92.1 units of atmospheric pressure.
Sensitive. That was always the word grownups used to his face. They used worse ones when they thought he wasn’t listening. He saw how his father shook his head, the disappointment whenever he tried to talk to him. That wasn’t very often. He saw the way he scoffed at all of his failures, mourning “whatever I did to bring up a boy like that.” He saw how his mother tried to shelter him, like he was too fragile and needed his hand held for every little thing he did, no matter how trivial. She was convinced that he was too soft for the horrors of the world. The Devil was everywhere, she told him, and it was her job as a mother to protect her precious angel boy from him. It was only around her that he could manage to so much as muster irritation. Somehow he knew the Devil wasn’t the problem. He saw the strange, sometimes pitying, sometimes disgusted looks his sister gave when he stared too long at her dresses, at her nail polish.
Everybody treated him like he had only one foot in this world, like he was moments away from drifting off, never to be seen again. They tried to tie him down, make him solid and substantial. But he was always flitting away, his mind slipping into itself, off into zones of thought he kept locked far away where nobody could see.
Off to tomorrows and maybes and things she hadn’t even dreamed of yet. To do otherwise would crush her under the weight of so much flesh and blood and bone and whispered words and sidelong looks. Besides, if she was too grounded, she would start noticing how furious she was.
872 °F.
Seventh grade. If anything rivaled the Summer Scouts for a thesis in why God hates you, it had to be middle school.

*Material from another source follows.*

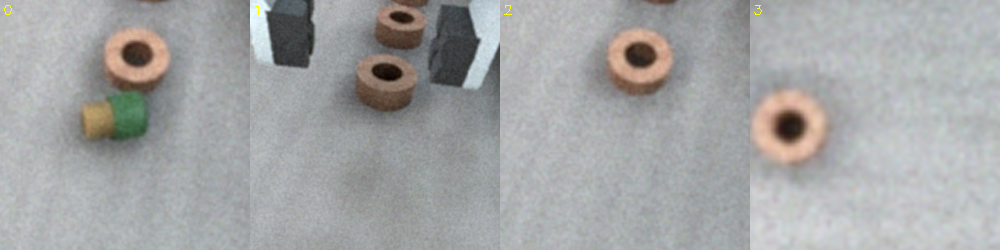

Here, especially, he tried to make himself unnoticed, tucked into corners with dog-eared books about adventures involving dragons or spaceships. Nothing good ever happened when he was noticed. Unfortunately, no matter how much he tried to hide, it was like there was a searchlight on him.
“Hey, faggot.”
Like right now, with the boy snatching the book out of his hands. Reign of the Alien Princess. This was already turning out to be one of his favorites. It had dragons on a spaceship!
“Haha, what a faggy book. Is it about you? Is it about your period?”
And here was that boy and his shitty hangers on. The one that liked to bother him the most. The one that tripped him and stole his things. One of several, anyway. He was passing the novel along between his friends, getting their nasty little hands on it.
Why did they do this? Did they get something out of it? There was nothing he could think of. And they never ever left him alone. He sat there, his eyes wide, frozen, as they jeered and everybody around snickered and whispered. Why? No matter what he tried to do, it invited only mockery. It was like he was born wrong, and all he could do was fuck up and make people despise him. Then, wasn’t it God’s fault for making her the wrong way? It made her so angry.
It happened all at once. One of them tore a page from his book. And he rose up all at once, clenching her first and glaring daggers.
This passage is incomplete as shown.